AHIP also stands by the federal data compiled by the Centers for Medicare and Medicaid Services, which says that overall in the industry, 87 cents of each premium dollar goes to medical care.
Cigna said its numbers are even better than that.
In a statement to ABC news, the company, which said it had only just received a copy of Rockefeller's letter and hadn't been able to conduct an in-depth review, said that at least 88.8 percent of premiums pay for medical services for those who buy insurance through small and large businesses. For individuals, Cigna claims that 93.1 percent goes to medical care.
Aetna, Coventry, Humana, UnitedHealth Group and WellPoint did not respond to ABC News' requests for comment.
Implications for Congressional Debate
The health care reform bills currently under debate on Capitol Hill take up the issue of medical loss ratios.

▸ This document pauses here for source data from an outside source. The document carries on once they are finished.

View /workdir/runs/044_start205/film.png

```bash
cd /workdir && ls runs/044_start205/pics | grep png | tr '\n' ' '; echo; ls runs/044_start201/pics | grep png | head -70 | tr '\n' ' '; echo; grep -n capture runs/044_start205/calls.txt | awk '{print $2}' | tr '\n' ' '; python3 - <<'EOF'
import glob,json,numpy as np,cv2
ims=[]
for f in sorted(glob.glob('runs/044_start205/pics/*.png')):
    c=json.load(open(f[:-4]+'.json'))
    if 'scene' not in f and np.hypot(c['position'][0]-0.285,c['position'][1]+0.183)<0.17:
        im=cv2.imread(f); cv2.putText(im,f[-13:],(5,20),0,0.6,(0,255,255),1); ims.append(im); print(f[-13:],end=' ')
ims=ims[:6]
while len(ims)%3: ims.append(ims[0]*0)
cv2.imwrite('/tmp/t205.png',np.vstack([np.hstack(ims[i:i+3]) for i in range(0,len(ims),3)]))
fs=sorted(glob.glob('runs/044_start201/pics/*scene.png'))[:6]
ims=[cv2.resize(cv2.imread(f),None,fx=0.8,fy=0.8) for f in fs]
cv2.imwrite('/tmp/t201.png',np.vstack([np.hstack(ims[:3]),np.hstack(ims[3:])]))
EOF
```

The House bill would require that health insurance companies spend a minimum of 85 percent of every premium dollar on health care.
The Senate bill has no such minimum requirement, but Rockefeller has pledged to push for one when the bill comes before the full Senate.
Both the House and Senate bills do contain provisions that would require health insurance companies to provide consumers more information on how their premium dollars are being spent.
On Monday, Republicans on the Senate Commerce Committee had not yet seen the letter to Cigna, even though ranking minority member Sen. Kay Bailey Hutchison was copied on the letter. They could not comment on the specific data presented but said Rockefeller's investigation all year has been "a partisan attempt to get support for a public option in the health care debate."